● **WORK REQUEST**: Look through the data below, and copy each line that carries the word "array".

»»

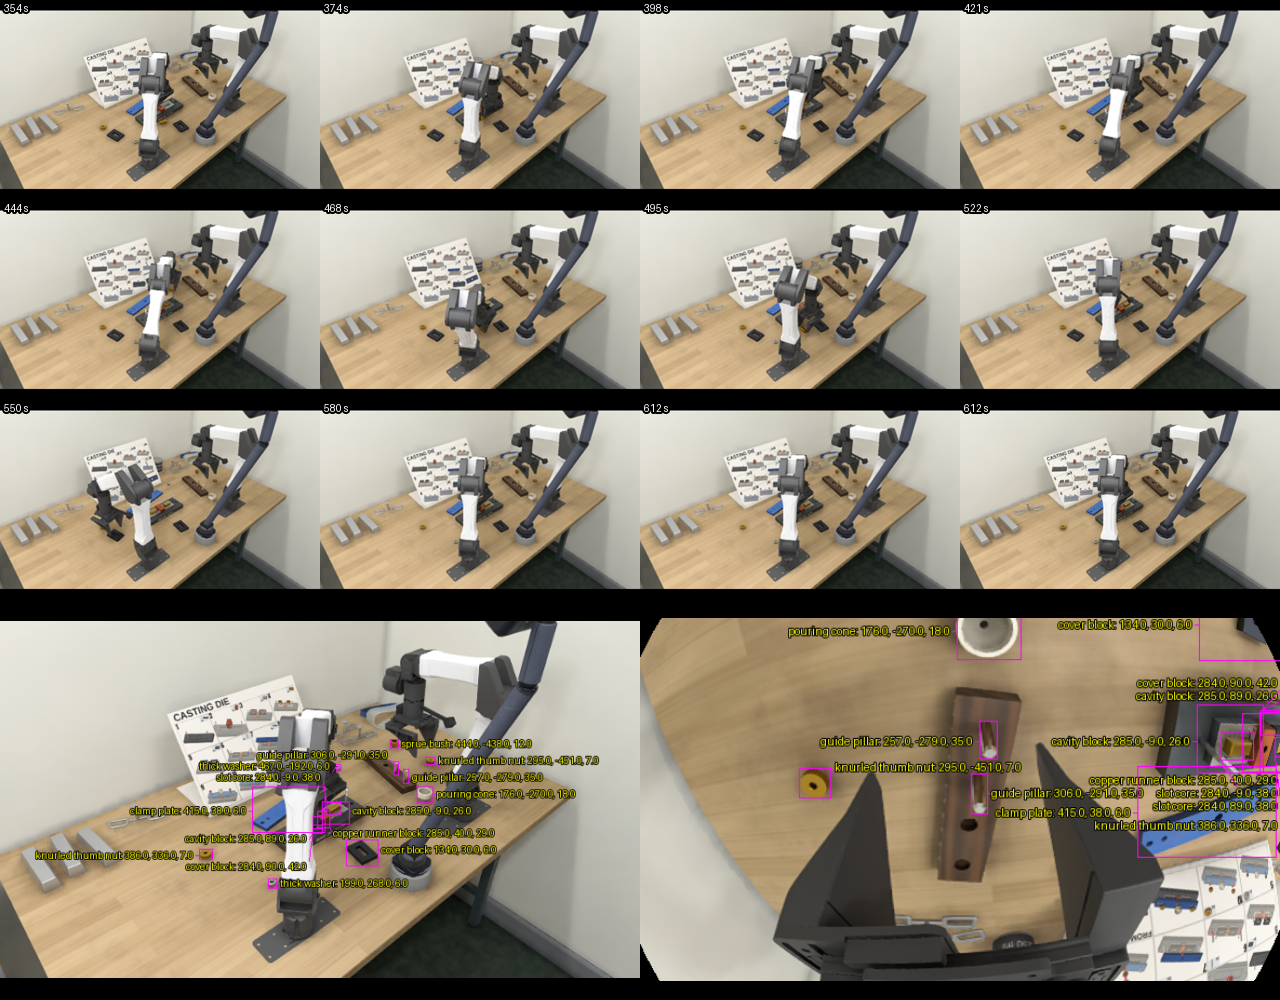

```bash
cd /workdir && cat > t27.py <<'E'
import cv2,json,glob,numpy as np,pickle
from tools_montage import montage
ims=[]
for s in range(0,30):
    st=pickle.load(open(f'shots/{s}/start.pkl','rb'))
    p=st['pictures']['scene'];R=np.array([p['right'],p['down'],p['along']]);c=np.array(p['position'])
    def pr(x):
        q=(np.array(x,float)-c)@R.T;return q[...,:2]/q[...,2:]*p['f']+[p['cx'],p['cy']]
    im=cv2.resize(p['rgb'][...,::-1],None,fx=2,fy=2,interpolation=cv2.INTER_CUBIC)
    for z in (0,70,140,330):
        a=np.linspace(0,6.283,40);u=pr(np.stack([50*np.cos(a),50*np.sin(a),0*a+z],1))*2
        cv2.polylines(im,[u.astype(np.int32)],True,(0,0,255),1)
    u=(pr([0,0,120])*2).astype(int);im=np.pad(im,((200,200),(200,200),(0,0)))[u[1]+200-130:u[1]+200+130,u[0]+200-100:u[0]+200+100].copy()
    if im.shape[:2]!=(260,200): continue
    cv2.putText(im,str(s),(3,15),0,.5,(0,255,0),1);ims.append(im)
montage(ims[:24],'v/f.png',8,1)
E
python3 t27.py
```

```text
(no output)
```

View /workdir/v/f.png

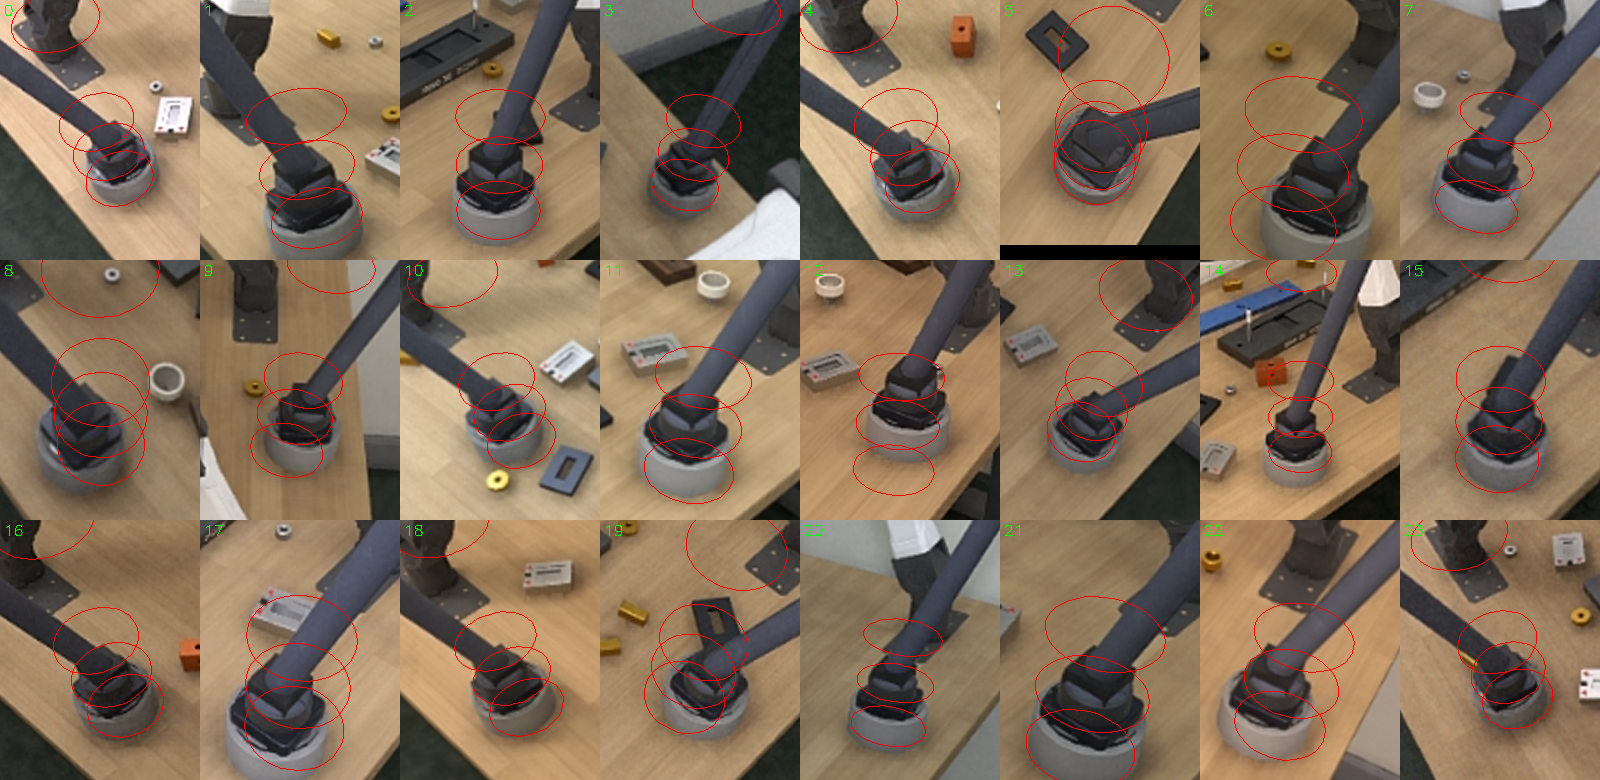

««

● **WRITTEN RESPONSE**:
    p=st['pictures']['scene'];R=np.array([p['right'],p['down'],p['along']]);c=np.array(p['position'])
        q=(np.array(x,float)-c)@R.T;return q[...,:2]/q[...,2:]*p['f']+[p['cx'],p['cy']]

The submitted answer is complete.